La marea comenzaba a subir y una ola le salpicó la cara cuando se agachó para comprobar que Gillian seguía respirando. La larga melena de la mujer estaba adornada con trozos de algas. Polly soltó una palabrota cuando Gillian se le escurrió de las manos, pero la mujer no recuperó el conocimiento, y eso hizo que el pánico amenazara con apoderarse de ella, al pensar que su duro trabajo podía haber sido en vano. La luz del faro pasó de nuevo sobre ellas y se preguntó si podrían verla desde allí arriba. Después, recordó que a esas alturas nadie manejaba el faro. Todos eran automáticos. No había ayuda por ninguna parte. ¡Joder! Debería haber alguien allí arriba para hacer sonar la alarma cuando pasaba algo así.
La luz consiguió darle un nuevo impulso de alguna manera, lo suficiente para subir a Gillian hasta el muelle.

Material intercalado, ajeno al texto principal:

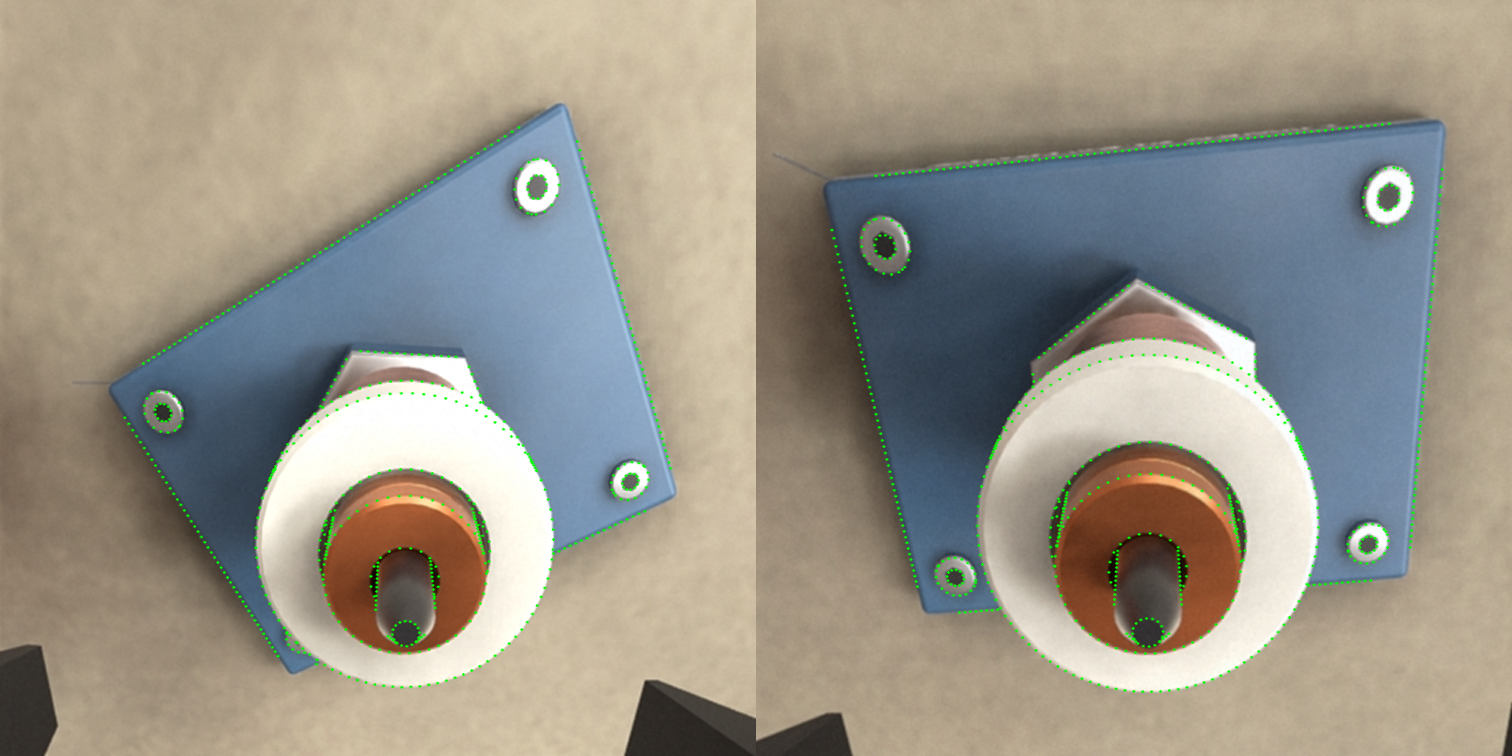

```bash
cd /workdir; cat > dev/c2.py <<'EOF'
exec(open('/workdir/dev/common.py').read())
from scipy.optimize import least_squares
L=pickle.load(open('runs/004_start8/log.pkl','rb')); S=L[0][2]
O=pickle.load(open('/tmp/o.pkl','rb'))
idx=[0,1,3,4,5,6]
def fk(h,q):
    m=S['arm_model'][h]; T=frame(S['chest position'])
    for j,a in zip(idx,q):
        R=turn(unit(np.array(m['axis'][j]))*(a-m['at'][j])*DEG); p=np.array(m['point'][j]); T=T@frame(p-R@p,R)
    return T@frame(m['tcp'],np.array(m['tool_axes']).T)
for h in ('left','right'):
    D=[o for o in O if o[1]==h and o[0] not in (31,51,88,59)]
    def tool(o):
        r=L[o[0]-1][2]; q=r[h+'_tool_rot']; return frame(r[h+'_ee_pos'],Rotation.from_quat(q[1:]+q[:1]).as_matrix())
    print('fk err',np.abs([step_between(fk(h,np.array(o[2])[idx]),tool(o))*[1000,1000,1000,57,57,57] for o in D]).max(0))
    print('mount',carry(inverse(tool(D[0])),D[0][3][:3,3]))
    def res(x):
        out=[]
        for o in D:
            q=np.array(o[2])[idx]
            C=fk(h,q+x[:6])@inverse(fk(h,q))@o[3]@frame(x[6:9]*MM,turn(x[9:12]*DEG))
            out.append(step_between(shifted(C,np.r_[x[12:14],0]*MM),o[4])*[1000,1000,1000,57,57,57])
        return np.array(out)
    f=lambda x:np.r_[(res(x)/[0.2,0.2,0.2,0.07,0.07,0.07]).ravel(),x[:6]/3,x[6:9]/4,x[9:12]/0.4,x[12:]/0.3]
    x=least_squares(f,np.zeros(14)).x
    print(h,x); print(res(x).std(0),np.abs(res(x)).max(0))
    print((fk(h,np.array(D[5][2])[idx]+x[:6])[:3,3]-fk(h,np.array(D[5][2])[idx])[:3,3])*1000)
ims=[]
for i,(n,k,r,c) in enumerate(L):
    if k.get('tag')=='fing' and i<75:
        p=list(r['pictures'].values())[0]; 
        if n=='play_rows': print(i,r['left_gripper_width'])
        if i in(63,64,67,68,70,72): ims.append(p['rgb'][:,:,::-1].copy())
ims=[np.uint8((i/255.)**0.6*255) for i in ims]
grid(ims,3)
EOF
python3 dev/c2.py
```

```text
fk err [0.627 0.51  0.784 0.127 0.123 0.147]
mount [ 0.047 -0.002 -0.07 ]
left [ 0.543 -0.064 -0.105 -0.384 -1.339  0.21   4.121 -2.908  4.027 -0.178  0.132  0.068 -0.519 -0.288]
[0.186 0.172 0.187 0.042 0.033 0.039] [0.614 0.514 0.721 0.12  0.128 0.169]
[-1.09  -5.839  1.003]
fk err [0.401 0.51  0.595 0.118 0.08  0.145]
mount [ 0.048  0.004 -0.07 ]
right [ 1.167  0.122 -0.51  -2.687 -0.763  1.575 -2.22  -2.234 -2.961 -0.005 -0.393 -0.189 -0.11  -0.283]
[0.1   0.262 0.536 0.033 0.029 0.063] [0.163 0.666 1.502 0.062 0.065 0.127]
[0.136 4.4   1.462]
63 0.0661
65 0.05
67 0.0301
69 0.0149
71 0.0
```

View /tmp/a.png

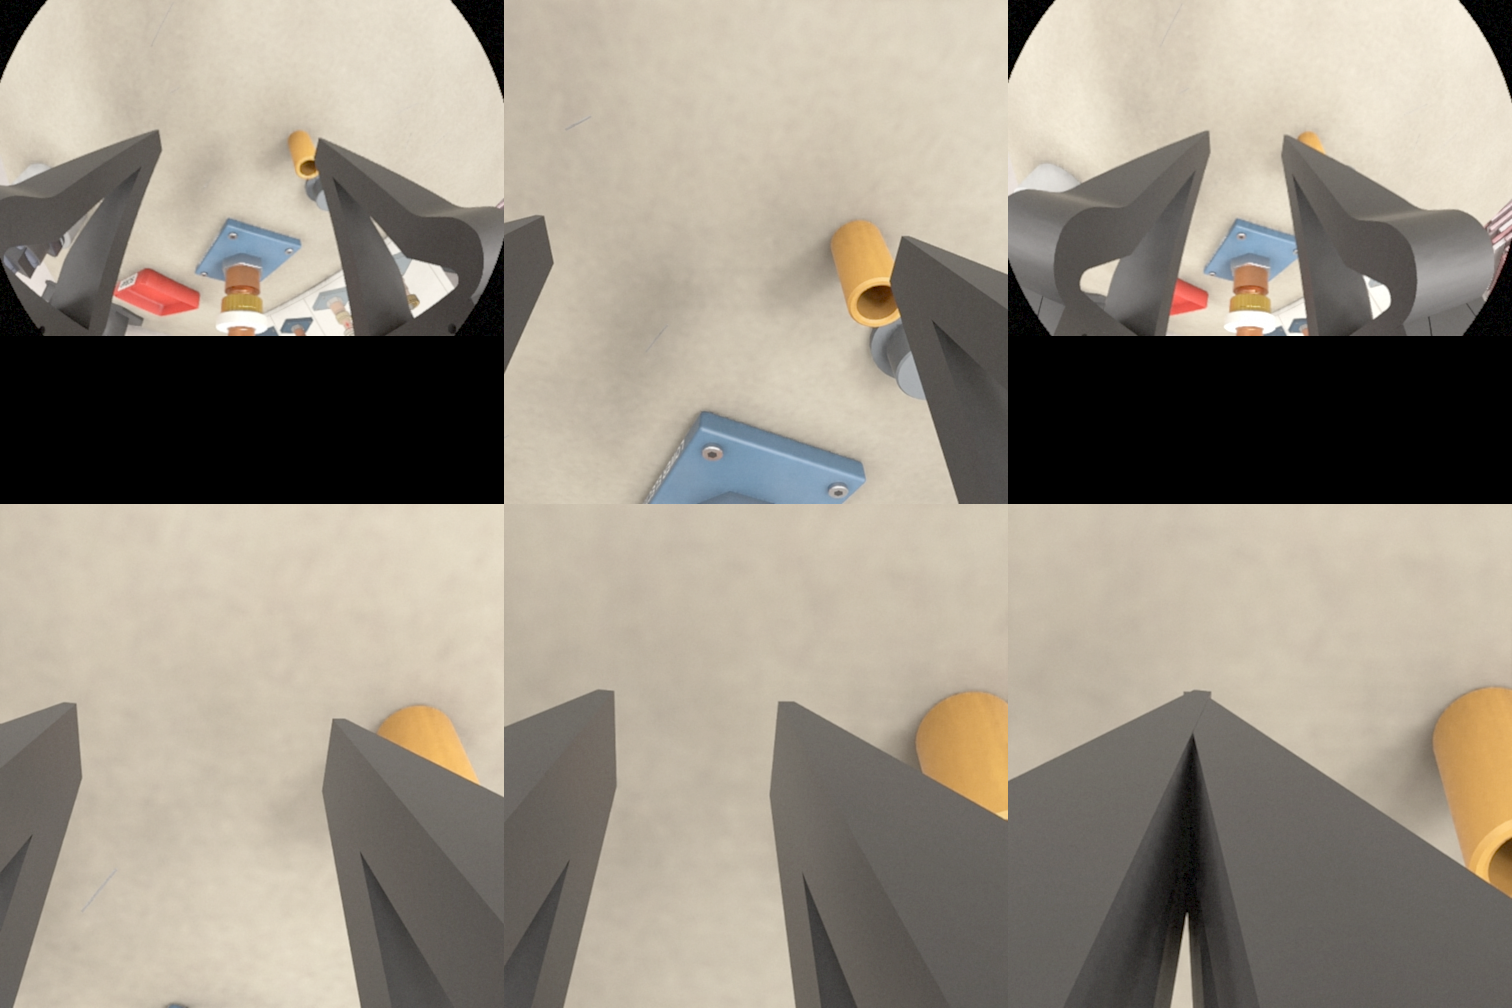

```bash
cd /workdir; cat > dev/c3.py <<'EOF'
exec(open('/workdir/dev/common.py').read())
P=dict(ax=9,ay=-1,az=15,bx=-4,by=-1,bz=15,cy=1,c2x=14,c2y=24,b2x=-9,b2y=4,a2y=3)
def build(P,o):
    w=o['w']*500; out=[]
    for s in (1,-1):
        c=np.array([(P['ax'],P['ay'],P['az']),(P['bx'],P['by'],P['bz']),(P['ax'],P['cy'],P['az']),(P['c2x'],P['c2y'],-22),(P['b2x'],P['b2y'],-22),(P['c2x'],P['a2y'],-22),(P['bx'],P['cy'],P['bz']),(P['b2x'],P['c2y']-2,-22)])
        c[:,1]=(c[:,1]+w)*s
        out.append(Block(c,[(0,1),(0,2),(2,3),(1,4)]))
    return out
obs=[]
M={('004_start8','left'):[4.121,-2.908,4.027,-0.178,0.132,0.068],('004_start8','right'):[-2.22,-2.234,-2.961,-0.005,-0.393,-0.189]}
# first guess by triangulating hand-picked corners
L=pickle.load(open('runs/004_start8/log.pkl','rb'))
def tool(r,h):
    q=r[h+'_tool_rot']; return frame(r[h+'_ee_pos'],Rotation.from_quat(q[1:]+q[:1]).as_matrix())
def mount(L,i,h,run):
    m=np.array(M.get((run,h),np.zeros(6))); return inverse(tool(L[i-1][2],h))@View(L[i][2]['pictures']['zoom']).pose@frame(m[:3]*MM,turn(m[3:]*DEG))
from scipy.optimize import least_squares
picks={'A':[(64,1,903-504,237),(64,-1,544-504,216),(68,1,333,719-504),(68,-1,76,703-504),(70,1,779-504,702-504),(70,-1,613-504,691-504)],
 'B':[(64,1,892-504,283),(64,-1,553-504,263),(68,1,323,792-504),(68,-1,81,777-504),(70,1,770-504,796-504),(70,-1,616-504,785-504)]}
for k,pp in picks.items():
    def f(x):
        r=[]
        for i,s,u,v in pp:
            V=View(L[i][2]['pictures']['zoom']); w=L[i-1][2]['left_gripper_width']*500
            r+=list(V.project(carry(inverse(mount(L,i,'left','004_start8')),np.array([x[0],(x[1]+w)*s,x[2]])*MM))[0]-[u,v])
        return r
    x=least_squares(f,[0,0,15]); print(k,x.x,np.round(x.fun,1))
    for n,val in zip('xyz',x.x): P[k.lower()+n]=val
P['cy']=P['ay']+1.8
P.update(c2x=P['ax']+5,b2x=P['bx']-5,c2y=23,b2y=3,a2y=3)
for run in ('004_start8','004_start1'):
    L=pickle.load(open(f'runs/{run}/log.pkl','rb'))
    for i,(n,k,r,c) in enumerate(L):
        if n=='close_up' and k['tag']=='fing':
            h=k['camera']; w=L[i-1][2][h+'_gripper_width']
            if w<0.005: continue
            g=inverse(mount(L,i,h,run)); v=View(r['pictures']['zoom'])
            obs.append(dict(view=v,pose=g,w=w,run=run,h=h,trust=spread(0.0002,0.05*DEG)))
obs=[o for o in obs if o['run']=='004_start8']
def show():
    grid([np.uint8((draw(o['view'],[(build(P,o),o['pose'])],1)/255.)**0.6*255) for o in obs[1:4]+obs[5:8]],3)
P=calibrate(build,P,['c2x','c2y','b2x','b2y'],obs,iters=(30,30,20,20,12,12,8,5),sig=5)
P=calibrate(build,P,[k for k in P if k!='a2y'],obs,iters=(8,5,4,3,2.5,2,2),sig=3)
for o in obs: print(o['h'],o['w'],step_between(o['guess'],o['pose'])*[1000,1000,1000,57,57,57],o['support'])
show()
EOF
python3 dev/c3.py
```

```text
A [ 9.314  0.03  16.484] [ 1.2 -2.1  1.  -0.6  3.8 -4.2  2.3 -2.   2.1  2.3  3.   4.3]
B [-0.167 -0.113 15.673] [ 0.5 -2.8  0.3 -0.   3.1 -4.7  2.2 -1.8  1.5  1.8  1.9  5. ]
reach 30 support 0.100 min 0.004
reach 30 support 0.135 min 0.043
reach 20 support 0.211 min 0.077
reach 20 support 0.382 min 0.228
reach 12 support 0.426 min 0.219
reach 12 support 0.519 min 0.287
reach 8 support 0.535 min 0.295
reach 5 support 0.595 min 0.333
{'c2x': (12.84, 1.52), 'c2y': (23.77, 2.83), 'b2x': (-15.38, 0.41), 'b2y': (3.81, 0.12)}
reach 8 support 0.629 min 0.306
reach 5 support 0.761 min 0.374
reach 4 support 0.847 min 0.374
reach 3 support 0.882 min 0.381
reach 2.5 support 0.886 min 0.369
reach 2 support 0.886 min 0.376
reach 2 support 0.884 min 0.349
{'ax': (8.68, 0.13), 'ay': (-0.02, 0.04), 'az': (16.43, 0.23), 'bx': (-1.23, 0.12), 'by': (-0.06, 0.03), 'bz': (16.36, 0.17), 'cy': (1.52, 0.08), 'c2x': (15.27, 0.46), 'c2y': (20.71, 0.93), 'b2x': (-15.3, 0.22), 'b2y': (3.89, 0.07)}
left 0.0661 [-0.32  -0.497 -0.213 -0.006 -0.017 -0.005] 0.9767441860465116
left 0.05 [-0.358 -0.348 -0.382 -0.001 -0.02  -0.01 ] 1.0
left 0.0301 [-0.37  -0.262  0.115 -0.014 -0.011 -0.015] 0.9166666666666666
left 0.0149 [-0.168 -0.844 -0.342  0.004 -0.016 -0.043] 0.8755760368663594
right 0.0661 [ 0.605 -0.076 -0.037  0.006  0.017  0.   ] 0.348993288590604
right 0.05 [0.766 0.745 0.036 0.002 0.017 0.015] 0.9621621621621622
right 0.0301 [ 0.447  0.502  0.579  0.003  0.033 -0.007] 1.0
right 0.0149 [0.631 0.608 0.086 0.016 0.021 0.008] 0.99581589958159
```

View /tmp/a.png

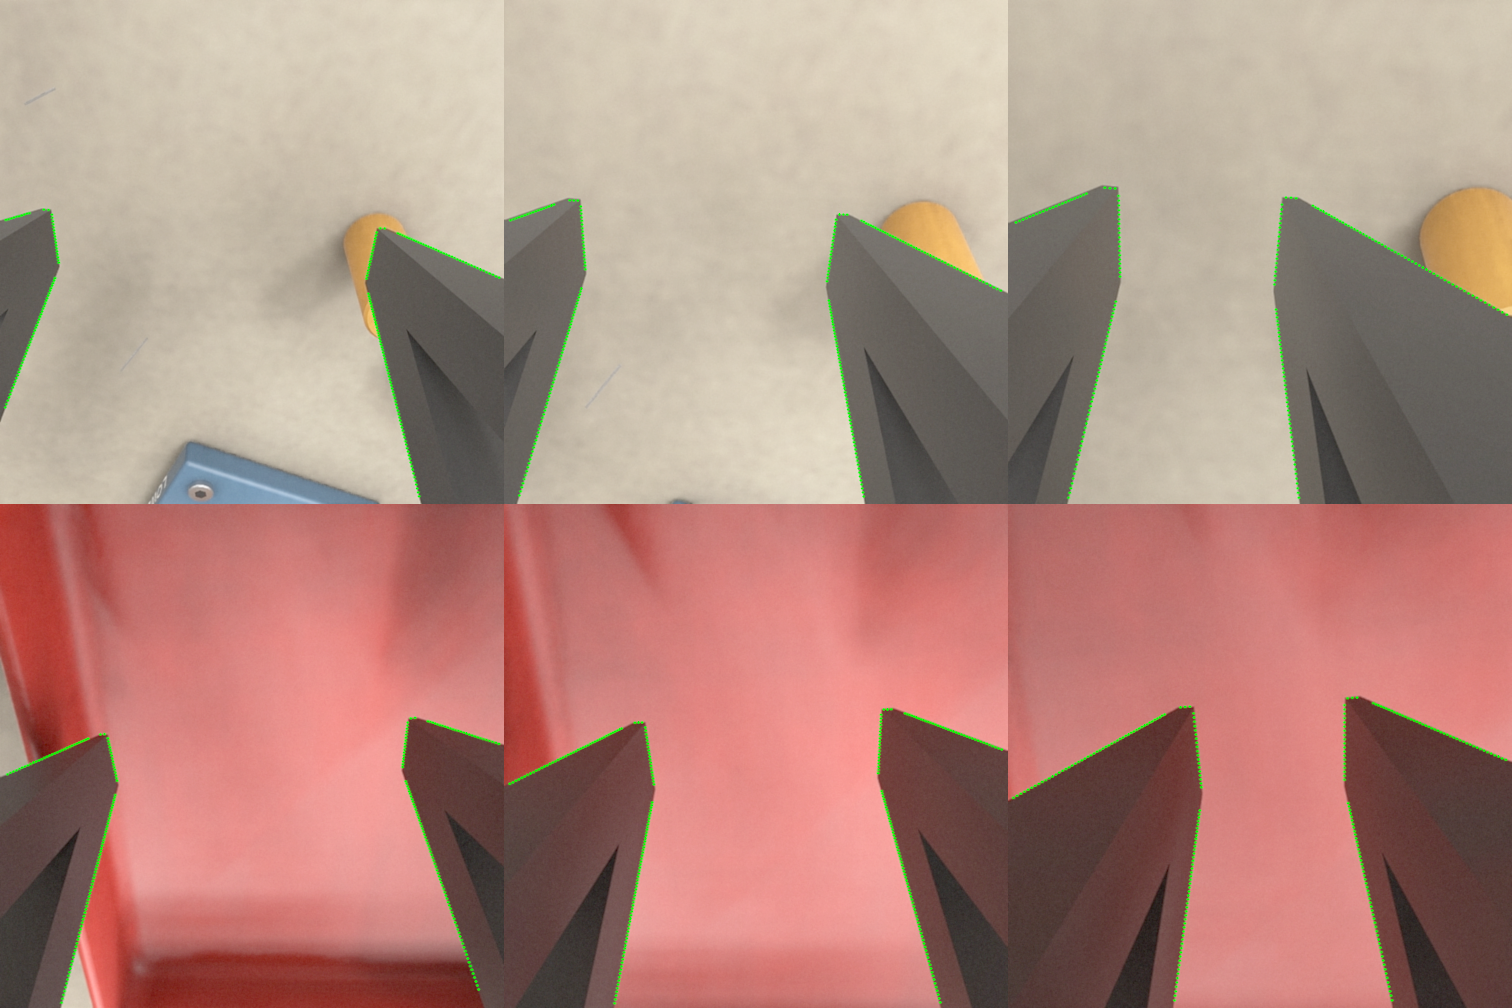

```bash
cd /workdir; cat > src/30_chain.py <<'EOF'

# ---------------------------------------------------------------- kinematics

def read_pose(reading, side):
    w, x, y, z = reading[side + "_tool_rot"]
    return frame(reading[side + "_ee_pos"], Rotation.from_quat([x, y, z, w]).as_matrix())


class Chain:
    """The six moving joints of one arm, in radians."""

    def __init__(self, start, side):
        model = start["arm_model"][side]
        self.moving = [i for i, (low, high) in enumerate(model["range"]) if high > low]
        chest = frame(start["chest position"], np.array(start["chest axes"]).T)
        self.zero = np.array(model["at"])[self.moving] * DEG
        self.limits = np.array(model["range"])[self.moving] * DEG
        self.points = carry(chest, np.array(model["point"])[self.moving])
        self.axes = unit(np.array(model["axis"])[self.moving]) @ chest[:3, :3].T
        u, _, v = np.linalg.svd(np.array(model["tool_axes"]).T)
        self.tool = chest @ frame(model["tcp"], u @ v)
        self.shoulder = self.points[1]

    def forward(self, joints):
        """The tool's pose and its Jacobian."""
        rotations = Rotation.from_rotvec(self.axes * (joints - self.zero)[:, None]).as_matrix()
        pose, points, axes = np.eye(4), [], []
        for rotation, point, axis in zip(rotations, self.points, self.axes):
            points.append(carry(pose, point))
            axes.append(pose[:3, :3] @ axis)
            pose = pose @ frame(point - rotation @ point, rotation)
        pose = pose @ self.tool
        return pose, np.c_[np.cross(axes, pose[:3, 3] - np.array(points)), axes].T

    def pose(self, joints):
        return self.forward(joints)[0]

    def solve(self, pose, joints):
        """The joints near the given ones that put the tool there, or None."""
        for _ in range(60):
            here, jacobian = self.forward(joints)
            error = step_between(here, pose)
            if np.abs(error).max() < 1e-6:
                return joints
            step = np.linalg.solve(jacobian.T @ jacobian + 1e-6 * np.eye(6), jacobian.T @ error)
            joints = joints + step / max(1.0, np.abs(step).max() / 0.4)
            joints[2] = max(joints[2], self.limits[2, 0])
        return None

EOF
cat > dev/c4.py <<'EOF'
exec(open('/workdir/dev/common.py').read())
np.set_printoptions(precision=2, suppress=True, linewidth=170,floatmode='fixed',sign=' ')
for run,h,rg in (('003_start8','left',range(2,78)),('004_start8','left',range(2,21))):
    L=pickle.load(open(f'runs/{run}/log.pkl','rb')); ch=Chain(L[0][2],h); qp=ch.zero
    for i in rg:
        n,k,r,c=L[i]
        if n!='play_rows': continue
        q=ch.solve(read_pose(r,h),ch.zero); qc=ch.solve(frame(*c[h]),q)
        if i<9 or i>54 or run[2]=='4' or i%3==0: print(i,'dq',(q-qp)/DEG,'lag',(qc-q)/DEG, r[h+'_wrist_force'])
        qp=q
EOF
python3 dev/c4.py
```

No quería pensar en los moratones que le iban a salir, pero a partir de ese punto todo fue más fácil, ya que las olas no las alcanzaban y no sentía el gélido roce del agua en los tobillos.
Cuando por fin llegó arriba del todo, se inclinó para recuperar el aliento. Se preguntó qué podía hacer. ¿Por qué narices no tenía los números de teléfono de los pescadores? Claro que, de todas formas, tampoco estaban allí, se recordó. Estaban a millas de distancia de cualquier antena telefónica, de cualquier signo de civilización, en mitad del Mar de Irlanda.
Echó otro vistazo al pueblo desierto mientras se quitaba el chaquetón para cubrir a Gillian, que estaba totalmente empapada. Necesitaba ayuda y rápido, y tener que explicar lo sucedido a los recelosos habitantes del pueblo le llevaría demasiado tiempo.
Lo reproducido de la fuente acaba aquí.